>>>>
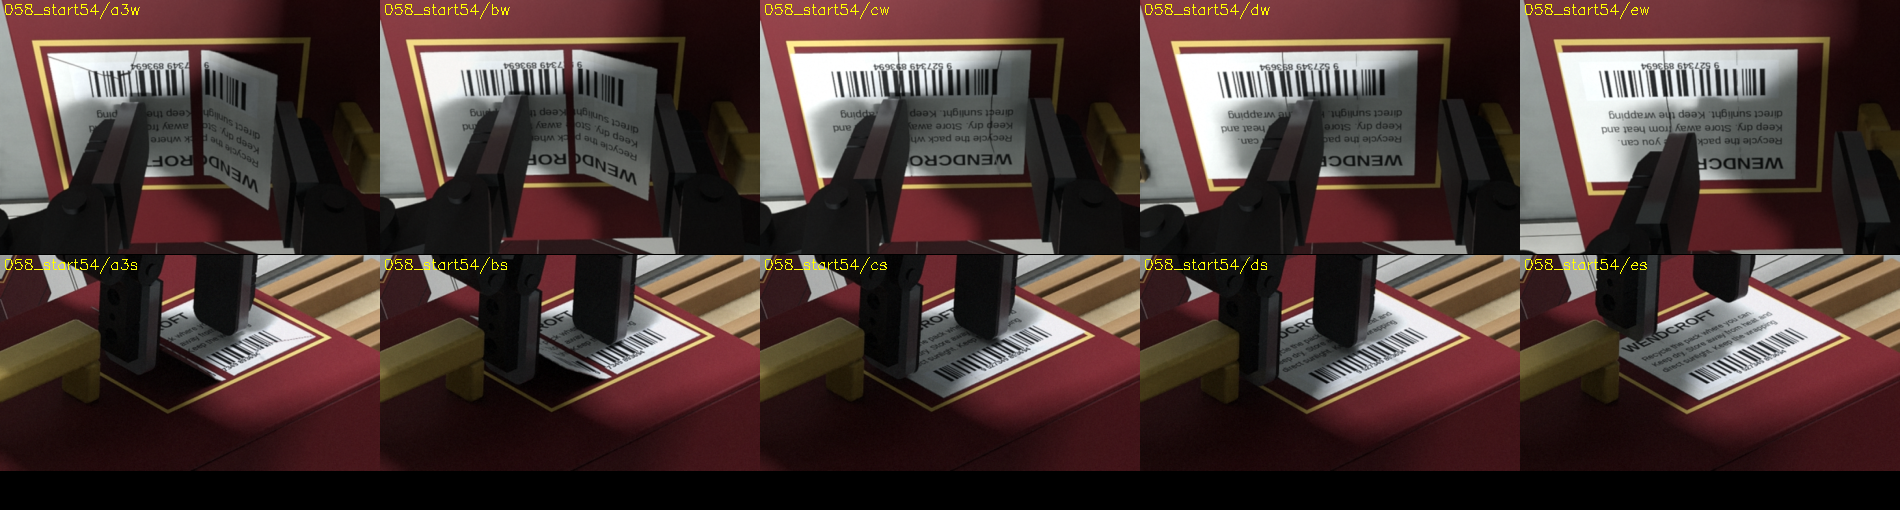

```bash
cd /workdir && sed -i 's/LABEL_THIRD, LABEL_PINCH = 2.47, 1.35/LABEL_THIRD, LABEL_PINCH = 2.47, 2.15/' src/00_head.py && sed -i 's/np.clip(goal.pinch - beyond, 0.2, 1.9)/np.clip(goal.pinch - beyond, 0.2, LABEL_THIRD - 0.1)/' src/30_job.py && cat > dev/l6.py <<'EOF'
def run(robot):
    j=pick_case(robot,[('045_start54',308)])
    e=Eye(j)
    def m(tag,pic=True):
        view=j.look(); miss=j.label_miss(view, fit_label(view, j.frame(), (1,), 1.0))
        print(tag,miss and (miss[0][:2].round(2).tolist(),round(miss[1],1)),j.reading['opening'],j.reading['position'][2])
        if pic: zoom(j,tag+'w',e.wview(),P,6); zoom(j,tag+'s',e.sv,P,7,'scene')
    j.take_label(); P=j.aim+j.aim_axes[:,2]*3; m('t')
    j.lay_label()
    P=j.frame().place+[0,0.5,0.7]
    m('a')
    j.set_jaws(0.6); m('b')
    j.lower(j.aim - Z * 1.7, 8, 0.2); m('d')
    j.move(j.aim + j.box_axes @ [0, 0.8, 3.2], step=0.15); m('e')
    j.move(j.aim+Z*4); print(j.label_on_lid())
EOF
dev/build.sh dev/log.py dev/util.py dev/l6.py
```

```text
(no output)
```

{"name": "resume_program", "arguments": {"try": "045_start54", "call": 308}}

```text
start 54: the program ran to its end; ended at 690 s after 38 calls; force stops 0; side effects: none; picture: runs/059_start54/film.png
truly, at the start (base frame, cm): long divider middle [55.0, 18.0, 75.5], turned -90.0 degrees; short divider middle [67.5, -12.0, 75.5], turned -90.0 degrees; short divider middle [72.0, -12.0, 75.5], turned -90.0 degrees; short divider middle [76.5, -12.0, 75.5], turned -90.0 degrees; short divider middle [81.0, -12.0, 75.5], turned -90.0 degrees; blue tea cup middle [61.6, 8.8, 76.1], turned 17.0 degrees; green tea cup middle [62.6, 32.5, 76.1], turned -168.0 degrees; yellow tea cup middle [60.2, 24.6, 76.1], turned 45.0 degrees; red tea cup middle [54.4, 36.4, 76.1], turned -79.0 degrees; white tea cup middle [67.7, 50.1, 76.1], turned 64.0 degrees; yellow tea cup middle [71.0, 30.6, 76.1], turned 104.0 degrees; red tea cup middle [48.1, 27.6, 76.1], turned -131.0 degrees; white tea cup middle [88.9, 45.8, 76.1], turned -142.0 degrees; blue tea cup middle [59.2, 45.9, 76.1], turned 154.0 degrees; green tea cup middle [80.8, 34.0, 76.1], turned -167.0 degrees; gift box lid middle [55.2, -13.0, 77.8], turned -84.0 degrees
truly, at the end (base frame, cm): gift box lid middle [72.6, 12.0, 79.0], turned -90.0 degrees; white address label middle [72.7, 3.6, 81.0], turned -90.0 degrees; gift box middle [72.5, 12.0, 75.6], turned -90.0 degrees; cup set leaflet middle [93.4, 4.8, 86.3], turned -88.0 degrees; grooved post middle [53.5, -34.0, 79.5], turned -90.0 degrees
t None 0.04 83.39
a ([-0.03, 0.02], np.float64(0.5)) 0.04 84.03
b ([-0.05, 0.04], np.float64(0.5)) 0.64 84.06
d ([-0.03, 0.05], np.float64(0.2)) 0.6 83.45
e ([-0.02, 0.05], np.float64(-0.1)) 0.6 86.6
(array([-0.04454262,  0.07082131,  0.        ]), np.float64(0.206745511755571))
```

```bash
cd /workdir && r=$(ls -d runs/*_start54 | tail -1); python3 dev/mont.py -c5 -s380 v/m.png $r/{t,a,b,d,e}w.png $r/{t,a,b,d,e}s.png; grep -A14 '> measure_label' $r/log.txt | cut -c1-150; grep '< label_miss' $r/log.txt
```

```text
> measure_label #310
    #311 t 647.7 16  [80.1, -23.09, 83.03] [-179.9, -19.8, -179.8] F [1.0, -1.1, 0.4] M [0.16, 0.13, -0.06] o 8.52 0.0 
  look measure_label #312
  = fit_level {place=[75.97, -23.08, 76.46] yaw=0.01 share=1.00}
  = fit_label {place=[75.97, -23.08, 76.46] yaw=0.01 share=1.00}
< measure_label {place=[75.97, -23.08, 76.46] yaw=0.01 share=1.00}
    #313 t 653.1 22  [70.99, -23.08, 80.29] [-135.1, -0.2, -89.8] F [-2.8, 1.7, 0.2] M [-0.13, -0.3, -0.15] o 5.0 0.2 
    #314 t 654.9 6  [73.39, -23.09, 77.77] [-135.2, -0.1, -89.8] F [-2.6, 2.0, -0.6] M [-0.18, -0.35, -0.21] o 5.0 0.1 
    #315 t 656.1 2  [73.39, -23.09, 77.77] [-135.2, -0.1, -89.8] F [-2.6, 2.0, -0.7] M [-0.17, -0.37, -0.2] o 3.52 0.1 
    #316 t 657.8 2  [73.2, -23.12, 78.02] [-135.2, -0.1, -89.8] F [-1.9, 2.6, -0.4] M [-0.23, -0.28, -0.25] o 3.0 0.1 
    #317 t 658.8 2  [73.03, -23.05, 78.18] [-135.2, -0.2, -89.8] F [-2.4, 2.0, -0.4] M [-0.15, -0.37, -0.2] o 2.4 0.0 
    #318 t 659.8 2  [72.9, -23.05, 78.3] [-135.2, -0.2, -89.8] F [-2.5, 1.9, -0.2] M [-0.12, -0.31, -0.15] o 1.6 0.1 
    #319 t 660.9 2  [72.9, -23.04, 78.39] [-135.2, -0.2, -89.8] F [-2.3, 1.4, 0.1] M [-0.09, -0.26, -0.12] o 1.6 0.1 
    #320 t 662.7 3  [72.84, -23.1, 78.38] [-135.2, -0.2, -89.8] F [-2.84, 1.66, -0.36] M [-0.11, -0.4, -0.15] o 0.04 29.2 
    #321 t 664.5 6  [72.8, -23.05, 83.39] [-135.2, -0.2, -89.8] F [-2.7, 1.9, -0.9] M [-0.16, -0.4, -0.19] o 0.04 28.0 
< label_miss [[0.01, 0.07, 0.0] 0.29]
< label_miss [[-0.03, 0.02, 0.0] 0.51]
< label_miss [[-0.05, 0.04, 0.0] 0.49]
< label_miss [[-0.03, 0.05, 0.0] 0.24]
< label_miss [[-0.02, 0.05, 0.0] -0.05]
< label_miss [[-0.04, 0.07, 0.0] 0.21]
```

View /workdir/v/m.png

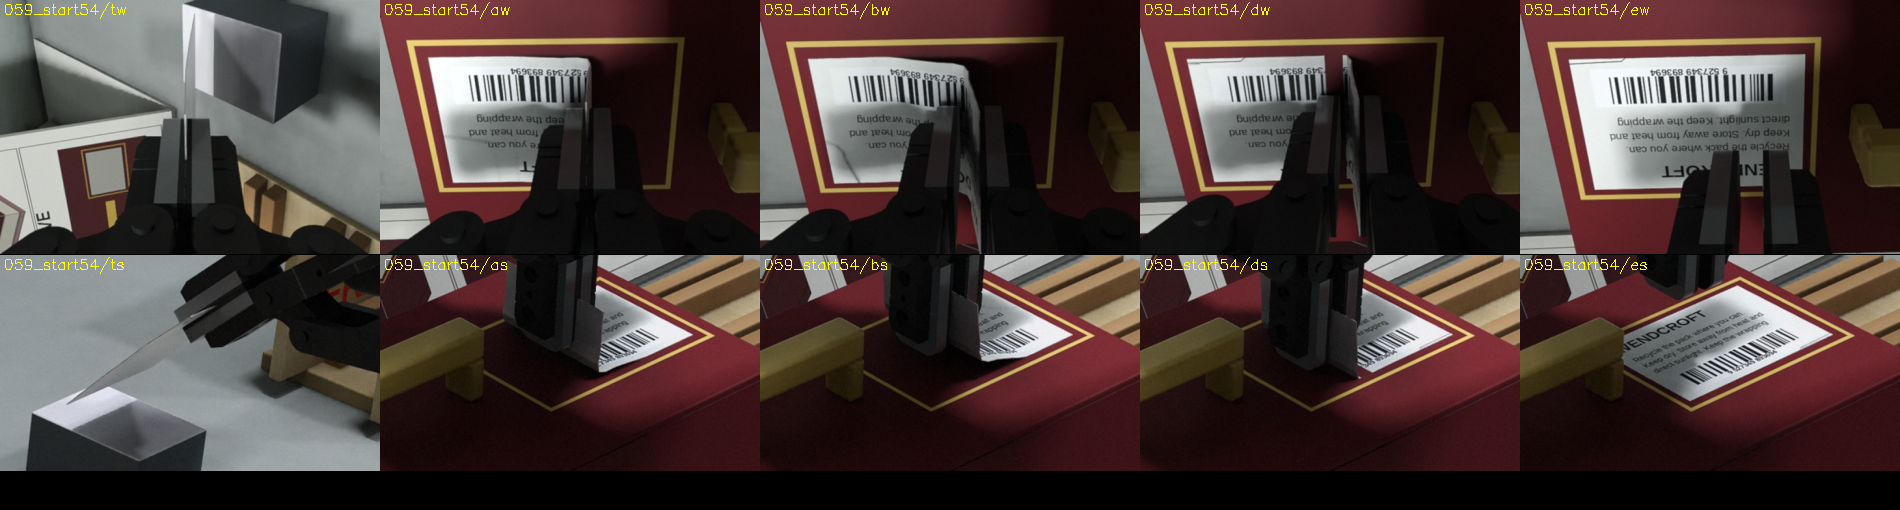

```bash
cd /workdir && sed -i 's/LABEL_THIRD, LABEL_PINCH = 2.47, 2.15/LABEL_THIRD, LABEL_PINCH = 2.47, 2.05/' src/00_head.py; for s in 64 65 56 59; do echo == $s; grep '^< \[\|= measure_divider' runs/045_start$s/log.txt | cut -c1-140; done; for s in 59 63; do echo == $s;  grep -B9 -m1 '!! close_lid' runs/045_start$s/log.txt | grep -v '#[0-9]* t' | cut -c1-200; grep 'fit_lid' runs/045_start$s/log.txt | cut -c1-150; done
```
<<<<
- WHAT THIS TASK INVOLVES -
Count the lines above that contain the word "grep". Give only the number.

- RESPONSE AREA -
2